KR: Some research has shown that in neighbourhoods that have very low tree coverage, you have this great heat island effect. Kids are sitting in schools where they are sweltering, and research has shown that with every degree increase in temperature, the child’s ability to learn and to retain goes down. So, there’s a very direct connection between who lives in neighbourhoods that do have the shade of trees, and how the kids from low-income neighbourhoods that do not have the shade can’t learn in school.

You’ve got a direct connection between the ecology of place and the social injustice of opportunity, with children not being able to transform their future. For me, it so strongly connects.

JB: That’s right. And the asthma rates! It’s the greenest parts of cities that are the richest or have the highest real estate value. We learned it during the pandemic. How many people had to walk around their block and began to notice what they didn’t have, and what they did have? There’s huge inequality. I see this as a big environmental justice piece.

KR: Yes. What do you see as the role of art: in words, in image, in all forms of art? How can art be part of helping us?

JB: It’s a huge part of it. What the world needs now, in addition to love, is a vision of a world that works. We are all, as Joanna Macy says, a part of the great unravelling, and we know we are. I think that looseness that we have right now, it’s like when an ecosystem collapses from a fire, or whatever. All of those nutrients become available. There’s a looseness now. The great resignation, the fact that we’ve had a pandemic and realised, “Oh, we can do something very, very different here.” Right? We are primed for the next reorganisation, into the world we actually want. And art can give us a glimpse of that world.

Kate Raworth (sounds like ‘Ray-worth’) is a renegade economist focused on making economics fit for 21st century realities. She is the creator of the Doughnut of social and planetary boundaries, and co-founder of Doughnut Economics Action Lab. Her internationally best-selling book Doughnut Economics: seven ways to think like a 21st century economist has been translated into over 20 languages and has been widely influential with diverse audiences, from the UN General Assembly to Pope Francis to Extinction Rebellion. Kate is a Senior Associate at Oxford University’s Environmental Change Institute, where she teaches on the Masters in Environmental Change and Management. She is also Professor of Practice at Amsterdam University of Applied Sciences.

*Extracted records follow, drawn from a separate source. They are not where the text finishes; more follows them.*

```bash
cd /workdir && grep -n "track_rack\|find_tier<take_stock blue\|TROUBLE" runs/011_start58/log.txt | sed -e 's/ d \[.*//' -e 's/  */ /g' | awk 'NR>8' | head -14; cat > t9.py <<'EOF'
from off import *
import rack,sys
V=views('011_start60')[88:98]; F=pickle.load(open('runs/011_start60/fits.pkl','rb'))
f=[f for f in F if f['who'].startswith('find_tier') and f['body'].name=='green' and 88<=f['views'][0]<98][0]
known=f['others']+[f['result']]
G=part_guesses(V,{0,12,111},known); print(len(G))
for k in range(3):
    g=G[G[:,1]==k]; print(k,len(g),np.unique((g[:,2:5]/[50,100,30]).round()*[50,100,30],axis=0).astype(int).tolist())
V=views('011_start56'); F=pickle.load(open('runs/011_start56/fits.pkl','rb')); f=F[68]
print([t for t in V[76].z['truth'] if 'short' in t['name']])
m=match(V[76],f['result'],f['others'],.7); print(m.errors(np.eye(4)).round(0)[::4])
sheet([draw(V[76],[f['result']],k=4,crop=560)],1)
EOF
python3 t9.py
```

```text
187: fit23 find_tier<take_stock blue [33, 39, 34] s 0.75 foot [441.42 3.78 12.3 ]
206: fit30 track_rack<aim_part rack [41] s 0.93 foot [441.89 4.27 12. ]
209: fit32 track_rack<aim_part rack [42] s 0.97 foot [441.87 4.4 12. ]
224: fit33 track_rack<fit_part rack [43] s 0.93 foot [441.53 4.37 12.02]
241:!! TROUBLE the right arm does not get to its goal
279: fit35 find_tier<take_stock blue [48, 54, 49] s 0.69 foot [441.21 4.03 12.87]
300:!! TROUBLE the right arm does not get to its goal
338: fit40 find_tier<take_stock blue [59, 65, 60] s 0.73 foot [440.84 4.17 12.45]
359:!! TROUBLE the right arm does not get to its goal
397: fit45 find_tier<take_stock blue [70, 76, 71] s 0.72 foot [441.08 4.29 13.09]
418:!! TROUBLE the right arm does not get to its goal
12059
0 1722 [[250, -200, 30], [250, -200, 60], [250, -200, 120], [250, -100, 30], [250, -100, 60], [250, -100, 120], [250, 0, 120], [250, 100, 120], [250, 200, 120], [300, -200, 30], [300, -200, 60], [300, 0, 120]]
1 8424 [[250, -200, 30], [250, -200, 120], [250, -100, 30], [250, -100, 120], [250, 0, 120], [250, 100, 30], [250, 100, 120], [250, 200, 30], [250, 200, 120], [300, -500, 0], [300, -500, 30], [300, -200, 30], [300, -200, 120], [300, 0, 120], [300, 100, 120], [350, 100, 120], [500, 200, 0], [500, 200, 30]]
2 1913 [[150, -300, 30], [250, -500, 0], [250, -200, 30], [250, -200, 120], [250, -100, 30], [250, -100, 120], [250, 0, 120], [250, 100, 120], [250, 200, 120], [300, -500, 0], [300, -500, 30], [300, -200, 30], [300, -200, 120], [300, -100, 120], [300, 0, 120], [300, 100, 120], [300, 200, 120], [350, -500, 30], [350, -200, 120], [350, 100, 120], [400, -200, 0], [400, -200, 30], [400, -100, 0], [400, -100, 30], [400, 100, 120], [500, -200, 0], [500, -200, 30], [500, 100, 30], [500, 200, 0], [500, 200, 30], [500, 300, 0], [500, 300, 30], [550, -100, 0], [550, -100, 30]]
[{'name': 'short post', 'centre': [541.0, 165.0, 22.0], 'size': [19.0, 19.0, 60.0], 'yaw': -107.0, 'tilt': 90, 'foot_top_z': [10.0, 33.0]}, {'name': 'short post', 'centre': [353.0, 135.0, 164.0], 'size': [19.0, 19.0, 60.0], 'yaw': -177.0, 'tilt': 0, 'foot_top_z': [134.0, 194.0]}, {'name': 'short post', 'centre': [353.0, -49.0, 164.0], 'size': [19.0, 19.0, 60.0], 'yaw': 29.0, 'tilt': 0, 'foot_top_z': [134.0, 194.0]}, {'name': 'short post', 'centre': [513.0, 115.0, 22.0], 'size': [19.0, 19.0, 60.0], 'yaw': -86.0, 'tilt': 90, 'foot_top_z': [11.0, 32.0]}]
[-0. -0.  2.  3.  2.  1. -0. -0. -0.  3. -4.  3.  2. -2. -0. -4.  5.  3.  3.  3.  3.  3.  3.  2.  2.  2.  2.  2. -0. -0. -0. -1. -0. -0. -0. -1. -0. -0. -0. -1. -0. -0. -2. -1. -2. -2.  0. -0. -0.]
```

Janine Benyus is a biologist, author, innovation consultant, and self-proclaimed ‘nature nerd.’ She popularised the term in her 1997 book Biomimicry: Innovation Inspired by Nature, in which she identifies an emerging discipline that emulates nature’s designs and processes to create a healthier, more sustainable planet. Since the book’s release, Janine has evolved the practice of biomimicry, speaking around the world about what we can learn from the genius that surrounds us. In 1998, Janine co-founded the world’s first bio-inspired consultancy, Biomimicry 3.8 (formerly the Biomimicry Guild), and in 2006, she and Bryony Schwan co-founded the Biomimicry Institute, a non-profit dedicated to making biology a natural part of the design process. The Institute hosts annual global biomimicry design challenges on massive sustainability problems, mobilising tens of thousands of students and practitioners and providing them with the world’s most comprehensive biomimicry inspiration database, AskNature, to use as a starting place.

What the world needs now, in addition to love, is a vision of a world that works. Art can give us a glimpse of that world.